Она все-таки пожаловалась:
– Грех! – и протянула руку.
Митя обнял ее – точно так, как обнимал до сих пор, когда был еще невидим. Только лучше! Теплее и надежнее. Так, что она смогла перевести дыхание и пояснить:
– Грех: стою, а войти боюсь. Я ж неуклюжая. Вдруг не выберусь.
– Для того я и пришел, – услышала она Митин шепот, – смотрел из окна, и вдруг… А про неуклюжесть ты, Машенька, забудь. Ты как лодочка на волне. Да лучше тебя…
Говорил он это, или ей показалось? Случайный свидетель, коего принесло в эту ночь к Иордани, вряд ли смог бы внести ясность. Потому что близко не подходил и разговоров не слышал. Усевшись где стоял, он завороженно смотрел, как двое входят в полынью, и взлетает вода, и пламя костра дрожит, и прозрачный ледяной храм вспыхивает то ярче, то глуше. Он знал, какой немыслимо холодной должна быть эта вода, и удивлялся тому, что этих двоих – совсем ведь нагишом, ни одной нитки на них! – мороз не берет: пригоршнями льют друг на друга воду и выбираются из купели осторожно, не торопясь, будто летом… Хотя вон ведь и рыбы круглую зиму живут в такой ледяной воде, и ничего.

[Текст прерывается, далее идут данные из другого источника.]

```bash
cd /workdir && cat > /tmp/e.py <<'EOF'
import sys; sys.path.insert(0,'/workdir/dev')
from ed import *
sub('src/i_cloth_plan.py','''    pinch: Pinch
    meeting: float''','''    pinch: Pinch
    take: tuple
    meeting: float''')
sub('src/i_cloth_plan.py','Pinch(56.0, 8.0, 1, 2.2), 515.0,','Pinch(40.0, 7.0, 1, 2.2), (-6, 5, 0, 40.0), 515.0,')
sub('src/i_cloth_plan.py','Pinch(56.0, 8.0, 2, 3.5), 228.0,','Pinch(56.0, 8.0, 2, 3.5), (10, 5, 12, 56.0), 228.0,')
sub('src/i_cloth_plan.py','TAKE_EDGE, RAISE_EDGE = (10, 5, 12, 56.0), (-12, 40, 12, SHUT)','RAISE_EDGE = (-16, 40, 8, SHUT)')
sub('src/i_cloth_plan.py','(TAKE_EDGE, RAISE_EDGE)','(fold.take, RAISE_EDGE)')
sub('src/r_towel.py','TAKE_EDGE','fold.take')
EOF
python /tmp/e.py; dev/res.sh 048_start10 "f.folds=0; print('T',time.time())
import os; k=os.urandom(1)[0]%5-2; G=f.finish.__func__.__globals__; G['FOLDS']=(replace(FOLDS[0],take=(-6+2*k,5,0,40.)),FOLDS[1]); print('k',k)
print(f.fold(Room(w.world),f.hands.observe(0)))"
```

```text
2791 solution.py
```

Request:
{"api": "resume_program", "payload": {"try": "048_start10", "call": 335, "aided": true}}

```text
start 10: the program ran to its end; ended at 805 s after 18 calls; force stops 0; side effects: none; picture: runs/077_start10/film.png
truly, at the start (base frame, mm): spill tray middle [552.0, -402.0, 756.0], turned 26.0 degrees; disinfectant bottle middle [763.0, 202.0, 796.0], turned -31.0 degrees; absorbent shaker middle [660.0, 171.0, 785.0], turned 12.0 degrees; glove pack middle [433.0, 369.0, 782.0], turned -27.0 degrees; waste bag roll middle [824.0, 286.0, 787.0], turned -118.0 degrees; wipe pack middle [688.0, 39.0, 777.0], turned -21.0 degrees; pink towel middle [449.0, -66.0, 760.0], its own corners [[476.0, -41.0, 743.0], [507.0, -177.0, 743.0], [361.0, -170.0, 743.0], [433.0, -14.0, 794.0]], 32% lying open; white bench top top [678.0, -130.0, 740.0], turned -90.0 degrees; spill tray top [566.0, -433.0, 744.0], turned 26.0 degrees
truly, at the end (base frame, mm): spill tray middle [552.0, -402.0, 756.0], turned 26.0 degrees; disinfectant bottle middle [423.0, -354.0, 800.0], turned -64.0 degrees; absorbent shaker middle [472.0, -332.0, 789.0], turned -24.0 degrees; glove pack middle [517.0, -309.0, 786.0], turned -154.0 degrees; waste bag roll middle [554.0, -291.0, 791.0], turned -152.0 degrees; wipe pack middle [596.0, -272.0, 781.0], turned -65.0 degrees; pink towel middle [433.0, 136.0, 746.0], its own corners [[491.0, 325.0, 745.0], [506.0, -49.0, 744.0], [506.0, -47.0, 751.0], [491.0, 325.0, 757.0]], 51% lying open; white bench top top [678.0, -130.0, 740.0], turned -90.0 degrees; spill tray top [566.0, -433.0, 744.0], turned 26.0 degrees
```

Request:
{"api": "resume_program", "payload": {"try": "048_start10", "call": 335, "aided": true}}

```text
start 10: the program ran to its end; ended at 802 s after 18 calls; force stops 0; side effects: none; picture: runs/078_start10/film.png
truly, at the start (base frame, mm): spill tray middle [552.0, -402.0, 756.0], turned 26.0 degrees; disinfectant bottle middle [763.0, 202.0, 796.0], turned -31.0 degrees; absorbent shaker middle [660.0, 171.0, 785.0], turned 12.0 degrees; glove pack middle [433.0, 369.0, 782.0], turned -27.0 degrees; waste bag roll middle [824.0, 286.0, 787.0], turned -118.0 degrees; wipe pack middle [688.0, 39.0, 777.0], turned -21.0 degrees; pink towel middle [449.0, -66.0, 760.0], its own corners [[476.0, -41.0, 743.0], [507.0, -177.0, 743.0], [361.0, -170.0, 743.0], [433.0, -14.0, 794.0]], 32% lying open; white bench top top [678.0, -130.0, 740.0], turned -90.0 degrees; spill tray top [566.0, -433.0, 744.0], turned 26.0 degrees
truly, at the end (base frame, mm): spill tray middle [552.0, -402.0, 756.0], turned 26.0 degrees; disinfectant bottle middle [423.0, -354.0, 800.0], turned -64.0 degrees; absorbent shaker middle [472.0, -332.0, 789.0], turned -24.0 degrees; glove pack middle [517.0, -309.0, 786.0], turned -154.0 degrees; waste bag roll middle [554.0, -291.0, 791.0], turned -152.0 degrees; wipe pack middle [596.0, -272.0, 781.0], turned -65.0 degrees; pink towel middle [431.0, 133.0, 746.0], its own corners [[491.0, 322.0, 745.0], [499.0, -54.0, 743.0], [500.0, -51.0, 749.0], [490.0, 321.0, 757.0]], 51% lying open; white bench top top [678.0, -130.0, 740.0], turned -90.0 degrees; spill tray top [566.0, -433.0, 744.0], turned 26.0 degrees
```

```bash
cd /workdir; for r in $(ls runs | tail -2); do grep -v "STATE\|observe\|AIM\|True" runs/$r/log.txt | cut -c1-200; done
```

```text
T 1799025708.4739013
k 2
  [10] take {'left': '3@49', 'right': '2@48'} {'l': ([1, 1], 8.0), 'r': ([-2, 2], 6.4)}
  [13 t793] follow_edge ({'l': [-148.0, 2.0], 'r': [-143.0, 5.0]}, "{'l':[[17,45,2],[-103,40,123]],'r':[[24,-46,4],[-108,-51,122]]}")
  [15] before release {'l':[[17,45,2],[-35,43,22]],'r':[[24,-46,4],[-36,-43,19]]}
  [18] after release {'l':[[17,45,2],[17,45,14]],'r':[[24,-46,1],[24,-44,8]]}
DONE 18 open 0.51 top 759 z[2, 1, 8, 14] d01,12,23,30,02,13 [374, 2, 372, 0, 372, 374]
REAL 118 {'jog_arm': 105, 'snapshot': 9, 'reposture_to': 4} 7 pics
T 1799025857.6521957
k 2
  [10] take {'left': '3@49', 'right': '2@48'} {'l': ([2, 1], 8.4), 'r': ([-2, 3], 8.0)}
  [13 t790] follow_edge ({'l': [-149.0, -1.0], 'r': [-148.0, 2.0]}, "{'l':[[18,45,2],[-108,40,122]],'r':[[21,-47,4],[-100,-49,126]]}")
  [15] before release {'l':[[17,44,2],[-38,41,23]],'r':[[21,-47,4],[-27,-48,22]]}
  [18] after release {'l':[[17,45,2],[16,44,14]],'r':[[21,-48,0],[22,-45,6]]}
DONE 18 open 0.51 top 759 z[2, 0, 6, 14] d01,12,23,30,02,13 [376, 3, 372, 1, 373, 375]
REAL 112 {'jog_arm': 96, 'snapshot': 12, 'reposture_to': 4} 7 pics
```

Из-за рыб Вася Полушкин сюда и пришел. Принес самодельный градусник, фонарь и тетрадку, куда записывал свои научные наблюдения. Крещенская полынья – очень удобное для них место, а Господь простит, это же, как говорит Ипполит Михайлович, в интересах человечества. Теперь он тихо сидел и ждал. Мороз покусывал за уши, едва прикрытые куцей шапкой, да что ему мороз? Он смотрел… Двое выбрались из воды. Постояли, прижавшись друг к другу. Потом начали одеваться. И всего-то! А он смотрел, боясь перевести дыхание, растерянно улыбаясь и смаргивая иней с ресниц.
Когда погасли костер и свечка в храме и никого не стало ни у купели, ни в роще, Вася встал, потопал затекшими ногами, снегом растер уши. Луна зашла за тучу и светила из-за нее белесым глазом. Вася, зажегши фонарь, бродил вокруг полыньи, наклонялся, вглядывался. Ему казалось, что черная вода прозрачна до дна. Большие рыбы ходили в ней, поблескивая перламутровыми боками, поднимались к свету и тоже глядели на Васю.
…На другой день Машенька встала поздно. Иван Парфенович с управляющим отбывали чуть свет; дочь Гордеев будить не велел. Проститься бы надо, конечно, – ну, да не навек расставание. Во дворе суетились слуги, всхрапывали кони, Мефодий и Алеша, как всегда, безмятежно посасывающий трубочку, выслушивали последние хозяйские указания. А Маша спала. Ей снилась синица. Та самая, с рябиной, что в конце лета посулила ей то ли беду, то ли просто неведомое. Она стучала в стекло острым клювом, и Маша все пыталась разглядеть, каким боком птаха к ней повернется. Известно ведь: если правым – жди от судьбы подарков, ну а левым – не взыщи, самой отдавать придется. Может, богатство, может, радость, может, кого из близких, а то и самое себя… Правым, говорила во сне Маша, конечно, правым! Ей хотелось плакать, теми самыми сладкими девичьими слезами, о которых она до сих пор только в романах читала.
Когда она проснулась, был уже давно день. Солнце светило в окно сквозь морозные узоры. Маша, жмурясь, смотрела на него и очень ясно чувствовала, что и сама она – из тонкого льда, а внутри – солнце. Не расплескать бы…
Она осторожно перевела взгляд на часы – резной деревянный домик с кукушкой внутри. Почти полдень! Уехали уже! Она горько вздохнула: уехали!.. И тут же почувствовала, что улыбается.
Это хорошо, что уехали. Она сейчас встанет, пойдет в церковь и спасибо скажет Богородице. И будет ждать Митю. Тихо-тихо ждать, чтобы не расплескать солнце.